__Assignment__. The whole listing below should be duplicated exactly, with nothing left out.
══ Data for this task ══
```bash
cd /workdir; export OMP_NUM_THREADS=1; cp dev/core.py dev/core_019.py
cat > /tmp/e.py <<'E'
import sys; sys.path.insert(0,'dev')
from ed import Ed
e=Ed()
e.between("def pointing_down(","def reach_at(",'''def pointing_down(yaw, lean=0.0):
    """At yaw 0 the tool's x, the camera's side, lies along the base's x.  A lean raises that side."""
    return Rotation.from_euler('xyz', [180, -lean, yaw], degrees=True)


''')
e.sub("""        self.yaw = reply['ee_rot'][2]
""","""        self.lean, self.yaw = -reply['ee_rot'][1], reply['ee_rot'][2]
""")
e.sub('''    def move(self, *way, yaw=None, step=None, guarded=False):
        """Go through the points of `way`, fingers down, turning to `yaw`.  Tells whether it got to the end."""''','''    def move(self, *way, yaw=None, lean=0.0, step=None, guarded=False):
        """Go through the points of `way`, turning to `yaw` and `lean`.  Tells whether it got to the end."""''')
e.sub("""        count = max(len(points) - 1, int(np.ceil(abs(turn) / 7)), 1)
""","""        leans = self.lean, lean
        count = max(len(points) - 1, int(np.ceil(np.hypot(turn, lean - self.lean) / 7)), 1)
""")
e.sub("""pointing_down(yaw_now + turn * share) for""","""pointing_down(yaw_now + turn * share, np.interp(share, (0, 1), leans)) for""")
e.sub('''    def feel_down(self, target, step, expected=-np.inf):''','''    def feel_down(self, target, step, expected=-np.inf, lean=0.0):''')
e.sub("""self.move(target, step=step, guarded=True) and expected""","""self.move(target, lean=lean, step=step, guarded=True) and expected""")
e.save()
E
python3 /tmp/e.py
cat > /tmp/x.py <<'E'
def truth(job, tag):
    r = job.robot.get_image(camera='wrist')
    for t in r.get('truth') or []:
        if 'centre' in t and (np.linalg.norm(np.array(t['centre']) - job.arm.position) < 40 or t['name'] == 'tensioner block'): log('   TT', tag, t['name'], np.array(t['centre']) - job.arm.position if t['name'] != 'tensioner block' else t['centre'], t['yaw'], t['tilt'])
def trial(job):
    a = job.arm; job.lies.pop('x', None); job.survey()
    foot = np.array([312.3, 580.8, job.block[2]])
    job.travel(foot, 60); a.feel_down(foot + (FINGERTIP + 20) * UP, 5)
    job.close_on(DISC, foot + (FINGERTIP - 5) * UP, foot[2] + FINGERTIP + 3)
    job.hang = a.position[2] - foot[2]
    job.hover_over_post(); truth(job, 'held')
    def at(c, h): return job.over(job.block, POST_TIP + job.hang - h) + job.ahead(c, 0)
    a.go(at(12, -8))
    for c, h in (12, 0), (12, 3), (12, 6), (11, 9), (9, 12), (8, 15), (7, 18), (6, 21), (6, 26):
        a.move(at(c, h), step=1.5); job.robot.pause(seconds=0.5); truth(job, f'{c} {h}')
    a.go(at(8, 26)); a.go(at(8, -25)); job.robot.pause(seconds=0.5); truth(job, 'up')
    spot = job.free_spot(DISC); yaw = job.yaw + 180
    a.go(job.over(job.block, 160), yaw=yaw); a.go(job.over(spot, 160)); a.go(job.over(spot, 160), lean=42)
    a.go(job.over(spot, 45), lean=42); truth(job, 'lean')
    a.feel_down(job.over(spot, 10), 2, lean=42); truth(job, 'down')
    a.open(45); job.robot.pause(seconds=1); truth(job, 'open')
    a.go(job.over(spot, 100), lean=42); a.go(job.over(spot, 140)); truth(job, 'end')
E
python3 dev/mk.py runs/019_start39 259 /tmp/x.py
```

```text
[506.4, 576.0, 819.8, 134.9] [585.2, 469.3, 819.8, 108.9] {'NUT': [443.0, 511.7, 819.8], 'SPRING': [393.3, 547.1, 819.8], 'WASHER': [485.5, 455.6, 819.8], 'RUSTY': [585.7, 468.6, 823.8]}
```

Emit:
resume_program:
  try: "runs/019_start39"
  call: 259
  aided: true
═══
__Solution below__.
```bash
cd /workdir; export OMP_NUM_THREADS=1; cp dev/core.py dev/core_019.py
cat > /tmp/e.py <<'E'
import sys; sys.path.insert(0,'dev')
from ed import Ed
e=Ed()
e.between("def pointing_down(","def reach_at(",'''def pointing_down(yaw, lean=0.0):
    """At yaw 0 the tool's x, the camera's side, lies along the base's x.  A lean raises that side."""
    return Rotation.from_euler('xyz', [180, -lean, yaw], degrees=True)


''')
e.sub("""        self.yaw = reply['ee_rot'][2]
""","""        self.lean, self.yaw = -reply['ee_rot'][1], reply['ee_rot'][2]
""")
e.sub('''    def move(self, *way, yaw=None, step=None, guarded=False):
        """Go through the points of `way`, fingers down, turning to `yaw`.  Tells whether it got to the end."""''','''    def move(self, *way, yaw=None, lean=0.0, step=None, guarded=False):
        """Go through the points of `way`, turning to `yaw` and `lean`.  Tells whether it got to the end."""''')
e.sub("""        count = max(len(points) - 1, int(np.ceil(abs(turn) / 7)), 1)
""","""        leans = self.lean, lean
        count = max(len(points) - 1, int(np.ceil(np.hypot(turn, lean - self.lean) / 7)), 1)
""")
e.sub("""pointing_down(yaw_now + turn * share) for""","""pointing_down(yaw_now + turn * share, np.interp(share, (0, 1), leans)) for""")
e.sub('''    def feel_down(self, target, step, expected=-np.inf):''','''    def feel_down(self, target, step, expected=-np.inf, lean=0.0):''')
e.sub("""self.move(target, step=step, guarded=True) and expected""","""self.move(target, lean=lean, step=step, guarded=True) and expected""")
e.save()
E
python3 /tmp/e.py
cat > /tmp/x.py <<'E'
def truth(job, tag):
    r = job.robot.get_image(camera='wrist')
    for t in r.get('truth') or []:
        if 'centre' in t and (np.linalg.norm(np.array(t['centre']) - job.arm.position) < 40 or t['name'] == 'tensioner block'): log('   TT', tag, t['name'], np.array(t['centre']) - job.arm.position if t['name'] != 'tensioner block' else t['centre'], t['yaw'], t['tilt'])
def trial(job):
    a = job.arm; job.lies.pop('x', None); job.survey()
    foot = np.array([312.3, 580.8, job.block[2]])
    job.travel(foot, 60); a.feel_down(foot + (FINGERTIP + 20) * UP, 5)
    job.close_on(DISC, foot + (FINGERTIP - 5) * UP, foot[2] + FINGERTIP + 3)
    job.hang = a.position[2] - foot[2]
    job.hover_over_post(); truth(job, 'held')
    def at(c, h): return job.over(job.block, POST_TIP + job.hang - h) + job.ahead(c, 0)
    a.go(at(12, -8))
    for c, h in (12, 0), (12, 3), (12, 6), (11, 9), (9, 12), (8, 15), (7, 18), (6, 21), (6, 26):
        a.move(at(c, h), step=1.5); job.robot.pause(seconds=0.5); truth(job, f'{c} {h}')
    a.go(at(8, 26)); a.go(at(8, -25)); job.robot.pause(seconds=0.5); truth(job, 'up')
    spot = job.free_spot(DISC); yaw = job.yaw + 180
    a.go(job.over(job.block, 160), yaw=yaw); a.go(job.over(spot, 160)); a.go(job.over(spot, 160), lean=42)
    a.go(job.over(spot, 45), lean=42); truth(job, 'lean')
    a.feel_down(job.over(spot, 10), 2, lean=42); truth(job, 'down')
    a.open(45); job.robot.pause(seconds=1); truth(job, 'open')
    a.go(job.over(spot, 100), lean=42); a.go(job.over(spot, 140)); truth(job, 'end')
E
python3 dev/mk.py runs/019_start39 259 /tmp/x.py
```

```text
[506.4, 576.0, 819.8, 134.9] [585.2, 469.3, 819.8, 108.9] {'NUT': [443.0, 511.7, 819.8], 'SPRING': [393.3, 547.1, 819.8], 'WASHER': [485.5, 455.6, 819.8], 'RUSTY': [585.7, 468.6, 823.8]}
```

Emit:
resume_program:
  try: "runs/019_start39"
  call: 259
  aided: true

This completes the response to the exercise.